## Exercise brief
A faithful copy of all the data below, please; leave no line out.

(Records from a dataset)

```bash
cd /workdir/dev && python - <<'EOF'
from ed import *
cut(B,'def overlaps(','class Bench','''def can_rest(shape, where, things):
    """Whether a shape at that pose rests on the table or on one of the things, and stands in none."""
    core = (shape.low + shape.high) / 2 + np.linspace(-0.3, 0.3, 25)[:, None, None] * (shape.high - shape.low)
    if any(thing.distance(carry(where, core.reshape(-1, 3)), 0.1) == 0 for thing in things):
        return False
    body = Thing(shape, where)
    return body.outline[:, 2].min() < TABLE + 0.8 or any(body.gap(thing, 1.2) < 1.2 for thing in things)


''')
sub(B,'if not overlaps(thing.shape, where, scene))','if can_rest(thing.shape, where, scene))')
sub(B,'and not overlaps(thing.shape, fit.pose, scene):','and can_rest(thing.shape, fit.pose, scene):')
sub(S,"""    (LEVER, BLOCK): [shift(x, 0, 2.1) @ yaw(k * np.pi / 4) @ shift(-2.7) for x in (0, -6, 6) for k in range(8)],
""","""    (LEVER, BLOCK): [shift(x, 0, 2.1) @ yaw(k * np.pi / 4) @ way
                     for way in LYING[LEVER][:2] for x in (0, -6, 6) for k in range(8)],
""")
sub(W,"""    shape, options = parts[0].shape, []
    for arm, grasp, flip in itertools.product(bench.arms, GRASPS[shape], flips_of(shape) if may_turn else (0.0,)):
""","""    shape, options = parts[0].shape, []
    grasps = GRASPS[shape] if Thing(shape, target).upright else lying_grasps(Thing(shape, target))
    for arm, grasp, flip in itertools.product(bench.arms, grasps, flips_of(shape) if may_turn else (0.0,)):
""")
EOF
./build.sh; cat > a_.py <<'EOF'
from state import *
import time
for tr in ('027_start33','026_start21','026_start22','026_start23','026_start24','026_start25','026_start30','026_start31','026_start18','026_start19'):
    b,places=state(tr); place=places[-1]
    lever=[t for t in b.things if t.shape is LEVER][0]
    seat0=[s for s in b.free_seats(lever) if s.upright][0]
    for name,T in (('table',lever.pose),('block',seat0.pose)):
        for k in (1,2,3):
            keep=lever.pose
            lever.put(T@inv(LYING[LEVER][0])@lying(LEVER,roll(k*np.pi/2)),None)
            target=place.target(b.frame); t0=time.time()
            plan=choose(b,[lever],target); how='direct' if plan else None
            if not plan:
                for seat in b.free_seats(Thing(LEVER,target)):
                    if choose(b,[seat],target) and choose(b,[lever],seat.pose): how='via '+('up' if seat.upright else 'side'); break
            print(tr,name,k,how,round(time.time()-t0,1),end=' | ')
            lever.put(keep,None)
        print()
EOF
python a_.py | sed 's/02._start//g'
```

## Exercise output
```bash
cd /workdir/dev && python - <<'EOF'
from ed import *
cut(B,'def overlaps(','class Bench','''def can_rest(shape, where, things):
    """Whether a shape at that pose rests on the table or on one of the things, and stands in none."""
    core = (shape.low + shape.high) / 2 + np.linspace(-0.3, 0.3, 25)[:, None, None] * (shape.high - shape.low)
    if any(thing.distance(carry(where, core.reshape(-1, 3)), 0.1) == 0 for thing in things):
        return False
    body = Thing(shape, where)
    return body.outline[:, 2].min() < TABLE + 0.8 or any(body.gap(thing, 1.2) < 1.2 for thing in things)


''')
sub(B,'if not overlaps(thing.shape, where, scene))','if can_rest(thing.shape, where, scene))')
sub(B,'and not overlaps(thing.shape, fit.pose, scene):','and can_rest(thing.shape, fit.pose, scene):')
sub(S,"""    (LEVER, BLOCK): [shift(x, 0, 2.1) @ yaw(k * np.pi / 4) @ shift(-2.7) for x in (0, -6, 6) for k in range(8)],
""","""    (LEVER, BLOCK): [shift(x, 0, 2.1) @ yaw(k * np.pi / 4) @ way
                     for way in LYING[LEVER][:2] for x in (0, -6, 6) for k in range(8)],
""")
sub(W,"""    shape, options = parts[0].shape, []
    for arm, grasp, flip in itertools.product(bench.arms, GRASPS[shape], flips_of(shape) if may_turn else (0.0,)):
""","""    shape, options = parts[0].shape, []
    grasps = GRASPS[shape] if Thing(shape, target).upright else lying_grasps(Thing(shape, target))
    for arm, grasp, flip in itertools.product(bench.arms, grasps, flips_of(shape) if may_turn else (0.0,)):
""")
EOF
./build.sh; cat > a_.py <<'EOF'
from state import *
import time
for tr in ('027_start33','026_start21','026_start22','026_start23','026_start24','026_start25','026_start30','026_start31','026_start18','026_start19'):
    b,places=state(tr); place=places[-1]
    lever=[t for t in b.things if t.shape is LEVER][0]
    seat0=[s for s in b.free_seats(lever) if s.upright][0]
    for name,T in (('table',lever.pose),('block',seat0.pose)):
        for k in (1,2,3):
            keep=lever.pose
            lever.put(T@inv(LYING[LEVER][0])@lying(LEVER,roll(k*np.pi/2)),None)
            target=place.target(b.frame); t0=time.time()
            plan=choose(b,[lever],target); how='direct' if plan else None
            if not plan:
                for seat in b.free_seats(Thing(LEVER,target)):
                    if choose(b,[seat],target) and choose(b,[lever],seat.pose): how='via '+('up' if seat.upright else 'side'); break
            print(tr,name,k,how,round(time.time()-t0,1),end=' | ')
            lever.put(keep,None)
        print()
EOF
python a_.py | sed 's/02._start//g'
```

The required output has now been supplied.